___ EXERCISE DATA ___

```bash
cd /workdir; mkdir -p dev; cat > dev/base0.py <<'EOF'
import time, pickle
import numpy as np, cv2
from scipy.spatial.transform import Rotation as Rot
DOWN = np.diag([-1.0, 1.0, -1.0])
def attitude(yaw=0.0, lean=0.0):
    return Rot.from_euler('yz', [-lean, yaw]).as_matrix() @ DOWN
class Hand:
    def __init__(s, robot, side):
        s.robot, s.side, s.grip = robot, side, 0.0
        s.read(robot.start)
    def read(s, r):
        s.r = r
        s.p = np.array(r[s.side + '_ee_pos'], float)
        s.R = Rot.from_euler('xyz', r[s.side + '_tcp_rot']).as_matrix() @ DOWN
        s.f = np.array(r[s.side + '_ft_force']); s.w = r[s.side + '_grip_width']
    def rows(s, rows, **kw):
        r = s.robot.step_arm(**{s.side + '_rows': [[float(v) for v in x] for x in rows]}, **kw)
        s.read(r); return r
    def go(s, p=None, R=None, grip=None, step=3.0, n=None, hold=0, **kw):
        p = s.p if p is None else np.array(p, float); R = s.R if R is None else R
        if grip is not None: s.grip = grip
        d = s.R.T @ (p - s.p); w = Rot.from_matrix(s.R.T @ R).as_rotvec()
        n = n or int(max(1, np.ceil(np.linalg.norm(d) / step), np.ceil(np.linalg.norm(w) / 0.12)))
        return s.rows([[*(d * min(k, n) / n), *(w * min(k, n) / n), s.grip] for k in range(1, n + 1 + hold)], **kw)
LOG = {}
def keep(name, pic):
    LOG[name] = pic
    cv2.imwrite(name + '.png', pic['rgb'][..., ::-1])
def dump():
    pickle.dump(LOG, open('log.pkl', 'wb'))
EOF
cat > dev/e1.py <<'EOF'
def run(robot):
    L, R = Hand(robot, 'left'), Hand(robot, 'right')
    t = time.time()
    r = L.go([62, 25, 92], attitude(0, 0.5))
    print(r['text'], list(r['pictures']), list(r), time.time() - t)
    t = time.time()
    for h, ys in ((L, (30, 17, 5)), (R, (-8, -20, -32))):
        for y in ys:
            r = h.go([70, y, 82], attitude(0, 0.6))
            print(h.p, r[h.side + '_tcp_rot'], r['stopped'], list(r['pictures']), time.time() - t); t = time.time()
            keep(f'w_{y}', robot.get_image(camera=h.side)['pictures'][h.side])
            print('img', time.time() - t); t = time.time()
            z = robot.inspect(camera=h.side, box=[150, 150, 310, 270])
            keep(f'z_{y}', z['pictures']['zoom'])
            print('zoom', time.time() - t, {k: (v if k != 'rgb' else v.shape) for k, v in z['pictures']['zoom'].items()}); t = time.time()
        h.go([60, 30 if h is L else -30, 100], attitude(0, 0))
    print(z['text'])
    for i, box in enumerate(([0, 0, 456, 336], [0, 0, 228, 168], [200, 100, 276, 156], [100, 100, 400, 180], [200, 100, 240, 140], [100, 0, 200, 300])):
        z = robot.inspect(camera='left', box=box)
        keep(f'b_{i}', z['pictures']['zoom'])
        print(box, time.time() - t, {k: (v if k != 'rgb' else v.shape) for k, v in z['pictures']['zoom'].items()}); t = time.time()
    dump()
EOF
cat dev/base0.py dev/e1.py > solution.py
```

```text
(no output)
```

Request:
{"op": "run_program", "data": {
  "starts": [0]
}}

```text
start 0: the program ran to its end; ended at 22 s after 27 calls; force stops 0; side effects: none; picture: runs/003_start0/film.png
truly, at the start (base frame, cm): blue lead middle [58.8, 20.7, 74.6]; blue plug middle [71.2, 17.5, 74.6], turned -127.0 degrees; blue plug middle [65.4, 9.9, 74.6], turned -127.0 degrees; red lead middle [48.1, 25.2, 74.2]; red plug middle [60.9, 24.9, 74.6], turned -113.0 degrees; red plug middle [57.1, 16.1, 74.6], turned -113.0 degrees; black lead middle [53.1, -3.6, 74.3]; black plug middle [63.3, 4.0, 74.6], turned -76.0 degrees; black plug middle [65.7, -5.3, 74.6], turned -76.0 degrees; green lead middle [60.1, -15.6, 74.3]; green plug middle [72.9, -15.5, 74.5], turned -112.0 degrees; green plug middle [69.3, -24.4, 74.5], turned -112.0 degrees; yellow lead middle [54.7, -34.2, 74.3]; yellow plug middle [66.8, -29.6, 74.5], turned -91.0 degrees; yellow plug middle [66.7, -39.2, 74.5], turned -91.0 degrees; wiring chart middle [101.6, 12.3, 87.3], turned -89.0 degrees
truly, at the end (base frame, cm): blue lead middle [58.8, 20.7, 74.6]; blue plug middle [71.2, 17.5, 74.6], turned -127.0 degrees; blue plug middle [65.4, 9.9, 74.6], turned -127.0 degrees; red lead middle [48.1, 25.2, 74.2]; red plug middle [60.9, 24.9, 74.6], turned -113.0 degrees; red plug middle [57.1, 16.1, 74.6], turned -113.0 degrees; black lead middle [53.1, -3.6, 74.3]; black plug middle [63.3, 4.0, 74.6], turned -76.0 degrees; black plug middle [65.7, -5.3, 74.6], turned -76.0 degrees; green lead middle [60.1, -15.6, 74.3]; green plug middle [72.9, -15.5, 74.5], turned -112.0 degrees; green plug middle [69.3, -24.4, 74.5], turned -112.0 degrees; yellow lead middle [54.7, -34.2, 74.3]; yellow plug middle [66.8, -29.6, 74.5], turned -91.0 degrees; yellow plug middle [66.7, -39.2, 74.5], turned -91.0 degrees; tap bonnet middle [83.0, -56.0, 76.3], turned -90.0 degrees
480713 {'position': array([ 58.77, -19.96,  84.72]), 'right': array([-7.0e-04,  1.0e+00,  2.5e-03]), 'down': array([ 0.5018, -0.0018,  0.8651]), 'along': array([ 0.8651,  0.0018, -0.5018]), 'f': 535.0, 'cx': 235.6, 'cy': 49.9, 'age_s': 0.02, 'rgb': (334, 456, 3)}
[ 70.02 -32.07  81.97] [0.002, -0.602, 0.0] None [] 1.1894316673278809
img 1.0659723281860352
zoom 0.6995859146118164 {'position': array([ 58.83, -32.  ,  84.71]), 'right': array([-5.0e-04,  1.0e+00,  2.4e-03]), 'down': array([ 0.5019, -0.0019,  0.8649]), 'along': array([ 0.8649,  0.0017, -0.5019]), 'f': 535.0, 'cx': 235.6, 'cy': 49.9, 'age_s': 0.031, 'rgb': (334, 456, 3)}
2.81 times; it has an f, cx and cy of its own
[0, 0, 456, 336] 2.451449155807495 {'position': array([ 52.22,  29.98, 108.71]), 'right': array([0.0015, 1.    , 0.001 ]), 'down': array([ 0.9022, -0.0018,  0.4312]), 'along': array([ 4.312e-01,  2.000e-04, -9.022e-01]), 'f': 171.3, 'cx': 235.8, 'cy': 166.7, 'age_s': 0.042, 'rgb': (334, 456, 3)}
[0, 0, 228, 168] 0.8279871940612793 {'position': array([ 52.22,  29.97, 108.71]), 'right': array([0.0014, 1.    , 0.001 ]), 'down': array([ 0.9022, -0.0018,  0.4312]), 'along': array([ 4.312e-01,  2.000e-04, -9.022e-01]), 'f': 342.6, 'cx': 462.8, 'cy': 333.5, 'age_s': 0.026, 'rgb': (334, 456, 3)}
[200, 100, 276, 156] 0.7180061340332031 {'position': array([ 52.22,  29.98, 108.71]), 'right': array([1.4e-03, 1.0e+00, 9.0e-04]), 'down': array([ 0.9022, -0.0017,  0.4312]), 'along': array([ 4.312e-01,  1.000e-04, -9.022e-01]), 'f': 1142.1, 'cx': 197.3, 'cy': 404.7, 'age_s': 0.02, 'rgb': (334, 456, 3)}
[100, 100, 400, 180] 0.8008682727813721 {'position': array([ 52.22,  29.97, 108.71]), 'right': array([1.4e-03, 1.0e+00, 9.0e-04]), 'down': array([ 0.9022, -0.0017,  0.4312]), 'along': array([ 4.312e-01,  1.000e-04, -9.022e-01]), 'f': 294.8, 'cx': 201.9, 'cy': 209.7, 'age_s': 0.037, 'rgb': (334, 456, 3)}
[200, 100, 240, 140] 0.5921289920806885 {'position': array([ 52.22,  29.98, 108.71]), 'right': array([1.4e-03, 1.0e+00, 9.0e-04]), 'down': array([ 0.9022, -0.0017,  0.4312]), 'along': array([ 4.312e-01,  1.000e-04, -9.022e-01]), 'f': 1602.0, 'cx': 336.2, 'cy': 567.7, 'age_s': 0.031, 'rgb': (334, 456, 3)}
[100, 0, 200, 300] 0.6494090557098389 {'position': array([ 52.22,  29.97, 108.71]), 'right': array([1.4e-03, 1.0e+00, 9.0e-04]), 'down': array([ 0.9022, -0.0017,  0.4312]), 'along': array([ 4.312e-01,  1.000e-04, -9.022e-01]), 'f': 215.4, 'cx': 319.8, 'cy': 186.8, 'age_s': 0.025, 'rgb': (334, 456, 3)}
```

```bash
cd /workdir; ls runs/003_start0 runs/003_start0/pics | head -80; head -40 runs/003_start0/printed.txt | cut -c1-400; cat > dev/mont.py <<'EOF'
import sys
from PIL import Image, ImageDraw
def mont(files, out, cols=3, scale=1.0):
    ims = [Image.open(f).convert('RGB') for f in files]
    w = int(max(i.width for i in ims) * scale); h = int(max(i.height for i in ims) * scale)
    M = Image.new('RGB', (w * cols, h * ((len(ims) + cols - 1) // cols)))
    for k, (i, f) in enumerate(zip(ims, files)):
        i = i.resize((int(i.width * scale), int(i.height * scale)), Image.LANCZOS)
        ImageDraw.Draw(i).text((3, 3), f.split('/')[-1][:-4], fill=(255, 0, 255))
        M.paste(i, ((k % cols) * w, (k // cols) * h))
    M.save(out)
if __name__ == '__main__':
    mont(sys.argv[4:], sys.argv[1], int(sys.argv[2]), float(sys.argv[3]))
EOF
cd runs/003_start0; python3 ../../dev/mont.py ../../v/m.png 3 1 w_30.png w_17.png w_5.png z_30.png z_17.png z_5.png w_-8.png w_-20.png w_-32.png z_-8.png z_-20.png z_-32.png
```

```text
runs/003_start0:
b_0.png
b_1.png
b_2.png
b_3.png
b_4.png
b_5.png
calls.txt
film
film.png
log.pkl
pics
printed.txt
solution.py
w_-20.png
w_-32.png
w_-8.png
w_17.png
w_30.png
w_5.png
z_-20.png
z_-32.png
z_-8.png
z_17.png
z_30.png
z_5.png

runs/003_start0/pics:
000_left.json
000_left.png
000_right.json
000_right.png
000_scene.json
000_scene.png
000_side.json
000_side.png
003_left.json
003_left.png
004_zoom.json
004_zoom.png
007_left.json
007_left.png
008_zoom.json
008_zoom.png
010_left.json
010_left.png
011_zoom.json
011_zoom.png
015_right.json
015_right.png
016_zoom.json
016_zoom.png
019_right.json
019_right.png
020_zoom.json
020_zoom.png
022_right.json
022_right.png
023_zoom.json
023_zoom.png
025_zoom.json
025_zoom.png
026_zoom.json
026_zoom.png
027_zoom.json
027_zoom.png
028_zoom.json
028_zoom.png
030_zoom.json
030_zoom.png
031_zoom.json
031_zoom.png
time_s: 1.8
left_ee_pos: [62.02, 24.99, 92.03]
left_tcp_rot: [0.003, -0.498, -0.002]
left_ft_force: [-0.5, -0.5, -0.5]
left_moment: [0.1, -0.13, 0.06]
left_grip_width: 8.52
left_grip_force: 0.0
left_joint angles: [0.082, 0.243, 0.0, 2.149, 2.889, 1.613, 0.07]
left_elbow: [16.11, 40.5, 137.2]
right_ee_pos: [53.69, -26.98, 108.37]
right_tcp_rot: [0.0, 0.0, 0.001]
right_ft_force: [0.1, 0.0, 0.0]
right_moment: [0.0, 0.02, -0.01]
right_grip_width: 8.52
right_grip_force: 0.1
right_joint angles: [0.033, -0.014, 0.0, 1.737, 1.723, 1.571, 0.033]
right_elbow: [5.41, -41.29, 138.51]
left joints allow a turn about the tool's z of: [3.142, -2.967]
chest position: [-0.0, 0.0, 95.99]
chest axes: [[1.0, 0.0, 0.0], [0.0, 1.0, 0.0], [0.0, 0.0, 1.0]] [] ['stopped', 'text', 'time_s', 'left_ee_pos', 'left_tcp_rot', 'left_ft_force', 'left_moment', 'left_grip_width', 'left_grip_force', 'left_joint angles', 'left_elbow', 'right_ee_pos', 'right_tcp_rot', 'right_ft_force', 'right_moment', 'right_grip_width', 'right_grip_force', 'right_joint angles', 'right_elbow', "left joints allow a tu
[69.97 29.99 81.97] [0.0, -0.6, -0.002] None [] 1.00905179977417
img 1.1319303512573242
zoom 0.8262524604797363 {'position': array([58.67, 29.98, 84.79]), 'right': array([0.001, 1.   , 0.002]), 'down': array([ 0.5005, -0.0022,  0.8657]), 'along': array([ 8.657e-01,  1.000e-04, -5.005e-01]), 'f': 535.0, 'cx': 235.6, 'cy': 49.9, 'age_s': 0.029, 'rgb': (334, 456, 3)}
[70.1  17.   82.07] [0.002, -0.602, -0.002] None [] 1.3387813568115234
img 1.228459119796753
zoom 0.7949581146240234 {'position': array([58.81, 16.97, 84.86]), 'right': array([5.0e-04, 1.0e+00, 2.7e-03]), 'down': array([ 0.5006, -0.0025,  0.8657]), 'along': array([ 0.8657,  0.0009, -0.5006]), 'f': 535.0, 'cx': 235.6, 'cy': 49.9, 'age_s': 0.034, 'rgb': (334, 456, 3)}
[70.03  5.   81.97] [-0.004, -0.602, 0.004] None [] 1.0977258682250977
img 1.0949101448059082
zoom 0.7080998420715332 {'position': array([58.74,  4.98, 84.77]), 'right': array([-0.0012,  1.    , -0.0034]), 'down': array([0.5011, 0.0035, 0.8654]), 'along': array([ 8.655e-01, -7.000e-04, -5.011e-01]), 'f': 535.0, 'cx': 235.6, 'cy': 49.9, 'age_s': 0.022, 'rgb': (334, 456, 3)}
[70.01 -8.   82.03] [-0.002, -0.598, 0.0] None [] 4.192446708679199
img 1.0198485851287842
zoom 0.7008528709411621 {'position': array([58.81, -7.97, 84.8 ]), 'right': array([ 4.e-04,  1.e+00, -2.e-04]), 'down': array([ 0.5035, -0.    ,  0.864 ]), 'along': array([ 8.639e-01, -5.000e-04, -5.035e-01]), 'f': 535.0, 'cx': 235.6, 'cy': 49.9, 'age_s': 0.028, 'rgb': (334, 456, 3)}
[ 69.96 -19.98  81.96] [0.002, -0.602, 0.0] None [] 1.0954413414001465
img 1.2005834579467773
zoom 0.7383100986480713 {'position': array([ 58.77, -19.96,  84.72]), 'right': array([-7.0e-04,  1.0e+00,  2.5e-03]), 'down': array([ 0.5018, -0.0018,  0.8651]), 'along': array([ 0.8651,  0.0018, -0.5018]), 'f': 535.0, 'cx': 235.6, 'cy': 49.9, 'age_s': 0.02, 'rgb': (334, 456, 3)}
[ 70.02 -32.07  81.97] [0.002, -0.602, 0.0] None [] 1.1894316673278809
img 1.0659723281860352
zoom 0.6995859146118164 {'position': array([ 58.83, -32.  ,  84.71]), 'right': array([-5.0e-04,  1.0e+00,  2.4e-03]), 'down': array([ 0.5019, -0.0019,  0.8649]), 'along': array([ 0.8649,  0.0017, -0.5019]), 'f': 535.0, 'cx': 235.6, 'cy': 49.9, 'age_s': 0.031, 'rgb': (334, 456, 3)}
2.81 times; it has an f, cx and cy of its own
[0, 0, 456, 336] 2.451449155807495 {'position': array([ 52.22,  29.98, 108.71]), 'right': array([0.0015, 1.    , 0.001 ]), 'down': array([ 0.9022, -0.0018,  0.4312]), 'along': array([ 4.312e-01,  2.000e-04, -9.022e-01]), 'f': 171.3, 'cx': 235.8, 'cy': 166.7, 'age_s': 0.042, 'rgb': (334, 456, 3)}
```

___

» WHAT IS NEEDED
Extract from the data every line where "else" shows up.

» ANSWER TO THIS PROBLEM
        p = s.p if p is None else np.array(p, float); R = s.R if R is None else R
            print('zoom', time.time() - t, {k: (v if k != 'rgb' else v.shape) for k, v in z['pictures']['zoom'].items()}); t = time.time()
        h.go([60, 30 if h is L else -30, 100], attitude(0, 0))
        print(box, time.time() - t, {k: (v if k != 'rgb' else v.shape) for k, v in z['pictures']['zoom'].items()}); t = time.time()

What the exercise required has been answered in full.